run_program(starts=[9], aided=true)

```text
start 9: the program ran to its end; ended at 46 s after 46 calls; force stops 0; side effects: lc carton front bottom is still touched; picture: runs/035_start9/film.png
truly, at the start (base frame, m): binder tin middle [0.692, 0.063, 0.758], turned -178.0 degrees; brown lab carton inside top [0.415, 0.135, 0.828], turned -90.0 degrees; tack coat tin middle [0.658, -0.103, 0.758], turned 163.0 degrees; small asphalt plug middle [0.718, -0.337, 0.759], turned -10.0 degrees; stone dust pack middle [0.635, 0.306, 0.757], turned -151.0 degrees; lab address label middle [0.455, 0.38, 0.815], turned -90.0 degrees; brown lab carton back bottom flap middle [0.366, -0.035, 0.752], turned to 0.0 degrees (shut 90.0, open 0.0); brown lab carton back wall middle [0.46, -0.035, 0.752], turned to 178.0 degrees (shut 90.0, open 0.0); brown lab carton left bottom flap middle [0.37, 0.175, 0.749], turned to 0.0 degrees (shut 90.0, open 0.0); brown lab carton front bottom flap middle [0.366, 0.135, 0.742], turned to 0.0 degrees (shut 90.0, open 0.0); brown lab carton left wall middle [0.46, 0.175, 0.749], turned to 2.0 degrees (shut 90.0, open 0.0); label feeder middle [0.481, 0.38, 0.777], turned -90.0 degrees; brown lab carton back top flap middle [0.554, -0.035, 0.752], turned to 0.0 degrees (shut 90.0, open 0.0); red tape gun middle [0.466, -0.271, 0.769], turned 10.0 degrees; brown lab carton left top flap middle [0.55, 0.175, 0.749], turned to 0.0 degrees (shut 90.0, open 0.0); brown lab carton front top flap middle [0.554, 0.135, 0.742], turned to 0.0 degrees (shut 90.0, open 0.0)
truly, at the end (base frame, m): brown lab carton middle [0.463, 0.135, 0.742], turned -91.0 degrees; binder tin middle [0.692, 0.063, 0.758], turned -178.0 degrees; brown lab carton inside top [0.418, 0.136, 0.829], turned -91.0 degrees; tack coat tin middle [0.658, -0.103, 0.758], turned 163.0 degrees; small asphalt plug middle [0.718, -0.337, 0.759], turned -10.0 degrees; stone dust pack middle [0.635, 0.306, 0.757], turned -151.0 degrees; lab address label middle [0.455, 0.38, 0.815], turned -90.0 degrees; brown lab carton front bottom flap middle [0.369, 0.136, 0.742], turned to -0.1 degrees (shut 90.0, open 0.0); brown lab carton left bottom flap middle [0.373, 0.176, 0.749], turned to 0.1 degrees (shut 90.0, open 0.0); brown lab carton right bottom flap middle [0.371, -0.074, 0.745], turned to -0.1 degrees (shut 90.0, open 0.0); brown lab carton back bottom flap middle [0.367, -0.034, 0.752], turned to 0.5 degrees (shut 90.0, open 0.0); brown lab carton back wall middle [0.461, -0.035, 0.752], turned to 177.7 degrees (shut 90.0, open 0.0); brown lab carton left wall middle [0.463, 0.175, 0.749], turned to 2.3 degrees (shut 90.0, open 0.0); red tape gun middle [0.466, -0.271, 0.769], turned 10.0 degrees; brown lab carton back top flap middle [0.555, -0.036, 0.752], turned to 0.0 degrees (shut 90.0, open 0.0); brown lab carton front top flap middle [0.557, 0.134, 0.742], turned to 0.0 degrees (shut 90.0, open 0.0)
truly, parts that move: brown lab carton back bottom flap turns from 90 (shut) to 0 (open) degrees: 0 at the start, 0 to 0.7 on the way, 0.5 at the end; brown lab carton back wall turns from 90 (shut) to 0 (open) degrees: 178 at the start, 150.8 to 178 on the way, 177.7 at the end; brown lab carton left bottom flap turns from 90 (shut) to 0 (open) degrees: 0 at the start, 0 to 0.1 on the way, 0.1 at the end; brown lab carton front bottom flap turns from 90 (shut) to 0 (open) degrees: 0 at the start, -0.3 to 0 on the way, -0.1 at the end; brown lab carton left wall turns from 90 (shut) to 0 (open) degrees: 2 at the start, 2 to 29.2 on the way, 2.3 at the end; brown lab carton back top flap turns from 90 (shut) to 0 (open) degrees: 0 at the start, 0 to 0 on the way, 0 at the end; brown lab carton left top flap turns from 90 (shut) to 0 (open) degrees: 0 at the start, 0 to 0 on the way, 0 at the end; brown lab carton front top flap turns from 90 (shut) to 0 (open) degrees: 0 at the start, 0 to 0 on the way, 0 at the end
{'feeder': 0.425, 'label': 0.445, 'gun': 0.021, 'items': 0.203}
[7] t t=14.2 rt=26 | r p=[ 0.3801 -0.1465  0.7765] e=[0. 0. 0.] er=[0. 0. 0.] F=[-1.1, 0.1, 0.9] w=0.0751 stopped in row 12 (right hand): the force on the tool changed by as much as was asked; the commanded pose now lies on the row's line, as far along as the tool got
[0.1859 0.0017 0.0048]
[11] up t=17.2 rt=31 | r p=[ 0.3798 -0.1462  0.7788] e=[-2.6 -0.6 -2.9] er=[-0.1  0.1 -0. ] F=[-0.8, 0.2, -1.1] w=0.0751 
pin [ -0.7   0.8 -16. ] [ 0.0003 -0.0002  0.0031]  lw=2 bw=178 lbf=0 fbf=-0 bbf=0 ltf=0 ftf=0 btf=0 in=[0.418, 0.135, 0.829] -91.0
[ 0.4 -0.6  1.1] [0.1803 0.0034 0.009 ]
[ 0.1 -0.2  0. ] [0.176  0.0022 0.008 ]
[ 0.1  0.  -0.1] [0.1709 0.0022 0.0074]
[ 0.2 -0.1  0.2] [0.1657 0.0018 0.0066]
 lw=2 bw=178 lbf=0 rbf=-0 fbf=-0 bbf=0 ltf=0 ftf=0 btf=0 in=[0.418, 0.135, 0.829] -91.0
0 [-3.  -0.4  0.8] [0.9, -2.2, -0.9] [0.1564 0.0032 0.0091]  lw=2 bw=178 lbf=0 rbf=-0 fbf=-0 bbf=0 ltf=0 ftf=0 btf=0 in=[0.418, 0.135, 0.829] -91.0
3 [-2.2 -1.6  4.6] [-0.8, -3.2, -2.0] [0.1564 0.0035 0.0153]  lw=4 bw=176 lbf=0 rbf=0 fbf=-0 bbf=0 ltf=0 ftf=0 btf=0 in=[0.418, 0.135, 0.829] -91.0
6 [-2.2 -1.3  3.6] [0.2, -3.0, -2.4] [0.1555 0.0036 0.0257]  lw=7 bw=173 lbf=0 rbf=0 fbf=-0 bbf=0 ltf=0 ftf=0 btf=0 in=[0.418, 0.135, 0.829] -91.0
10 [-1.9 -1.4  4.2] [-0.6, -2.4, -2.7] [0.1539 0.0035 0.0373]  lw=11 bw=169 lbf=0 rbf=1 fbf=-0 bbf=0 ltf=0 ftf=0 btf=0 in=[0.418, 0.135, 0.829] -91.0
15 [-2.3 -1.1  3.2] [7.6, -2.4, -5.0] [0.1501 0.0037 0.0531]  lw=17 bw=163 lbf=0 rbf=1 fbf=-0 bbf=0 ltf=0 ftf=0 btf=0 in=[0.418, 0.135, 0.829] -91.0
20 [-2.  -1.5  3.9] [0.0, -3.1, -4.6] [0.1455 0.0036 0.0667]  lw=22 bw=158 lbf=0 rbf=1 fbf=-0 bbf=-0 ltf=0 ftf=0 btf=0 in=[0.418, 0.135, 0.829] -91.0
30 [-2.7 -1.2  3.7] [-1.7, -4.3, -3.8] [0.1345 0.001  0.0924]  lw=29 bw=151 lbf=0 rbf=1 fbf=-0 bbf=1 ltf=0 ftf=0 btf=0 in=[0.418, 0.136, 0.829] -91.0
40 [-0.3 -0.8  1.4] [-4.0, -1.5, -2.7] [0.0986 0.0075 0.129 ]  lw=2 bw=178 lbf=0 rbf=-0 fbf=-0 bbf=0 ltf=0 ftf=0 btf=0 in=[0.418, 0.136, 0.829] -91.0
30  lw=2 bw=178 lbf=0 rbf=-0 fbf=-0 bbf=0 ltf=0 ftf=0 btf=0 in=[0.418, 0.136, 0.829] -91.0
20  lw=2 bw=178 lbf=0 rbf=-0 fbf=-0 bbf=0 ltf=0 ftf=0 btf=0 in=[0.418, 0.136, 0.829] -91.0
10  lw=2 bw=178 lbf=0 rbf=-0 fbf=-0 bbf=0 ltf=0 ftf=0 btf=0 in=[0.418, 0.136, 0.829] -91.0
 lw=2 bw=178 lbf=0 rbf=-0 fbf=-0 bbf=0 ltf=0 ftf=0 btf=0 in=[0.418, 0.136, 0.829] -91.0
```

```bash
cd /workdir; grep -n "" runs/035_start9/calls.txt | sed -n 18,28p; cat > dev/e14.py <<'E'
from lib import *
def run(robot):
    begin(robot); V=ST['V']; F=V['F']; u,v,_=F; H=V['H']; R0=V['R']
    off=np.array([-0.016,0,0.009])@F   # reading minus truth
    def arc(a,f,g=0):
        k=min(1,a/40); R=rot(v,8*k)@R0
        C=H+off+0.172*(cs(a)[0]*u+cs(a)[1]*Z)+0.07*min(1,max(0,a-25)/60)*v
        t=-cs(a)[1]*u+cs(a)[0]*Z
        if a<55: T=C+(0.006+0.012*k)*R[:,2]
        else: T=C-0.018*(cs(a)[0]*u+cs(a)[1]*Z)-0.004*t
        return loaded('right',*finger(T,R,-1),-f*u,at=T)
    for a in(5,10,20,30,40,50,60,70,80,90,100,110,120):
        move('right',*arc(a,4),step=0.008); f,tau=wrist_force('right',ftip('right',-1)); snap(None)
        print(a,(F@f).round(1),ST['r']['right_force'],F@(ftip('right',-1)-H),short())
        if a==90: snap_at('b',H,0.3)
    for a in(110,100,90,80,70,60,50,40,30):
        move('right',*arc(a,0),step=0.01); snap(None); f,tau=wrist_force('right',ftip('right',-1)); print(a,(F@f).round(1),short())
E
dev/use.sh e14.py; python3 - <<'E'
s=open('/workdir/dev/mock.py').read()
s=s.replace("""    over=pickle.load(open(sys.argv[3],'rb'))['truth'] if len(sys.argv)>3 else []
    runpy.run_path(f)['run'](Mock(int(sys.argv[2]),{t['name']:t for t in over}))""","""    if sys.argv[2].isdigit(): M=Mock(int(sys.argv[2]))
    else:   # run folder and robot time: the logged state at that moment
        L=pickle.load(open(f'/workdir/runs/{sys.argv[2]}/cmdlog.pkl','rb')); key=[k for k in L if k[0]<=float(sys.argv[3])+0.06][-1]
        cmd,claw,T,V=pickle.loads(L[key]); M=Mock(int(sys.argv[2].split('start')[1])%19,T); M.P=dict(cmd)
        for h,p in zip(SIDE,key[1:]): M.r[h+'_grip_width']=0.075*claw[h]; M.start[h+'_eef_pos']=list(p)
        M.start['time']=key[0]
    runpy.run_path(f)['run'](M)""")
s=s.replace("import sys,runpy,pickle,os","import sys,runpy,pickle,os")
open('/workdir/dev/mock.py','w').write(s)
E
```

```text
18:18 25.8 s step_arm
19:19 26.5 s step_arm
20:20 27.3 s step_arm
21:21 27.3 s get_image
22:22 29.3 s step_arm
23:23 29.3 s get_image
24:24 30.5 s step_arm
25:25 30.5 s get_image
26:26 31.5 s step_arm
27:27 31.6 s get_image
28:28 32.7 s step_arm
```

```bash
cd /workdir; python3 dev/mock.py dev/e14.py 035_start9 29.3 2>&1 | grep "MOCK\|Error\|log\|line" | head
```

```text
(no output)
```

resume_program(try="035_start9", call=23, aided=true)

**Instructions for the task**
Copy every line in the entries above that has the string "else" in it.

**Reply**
        else: T=C-0.018*(cs(a)[0]*u+cs(a)[1]*Z)-0.004*t
s=s.replace("""    over=pickle.load(open(sys.argv[3],'rb'))['truth'] if len(sys.argv)>3 else []
    else:   # run folder and robot time: the logged state at that moment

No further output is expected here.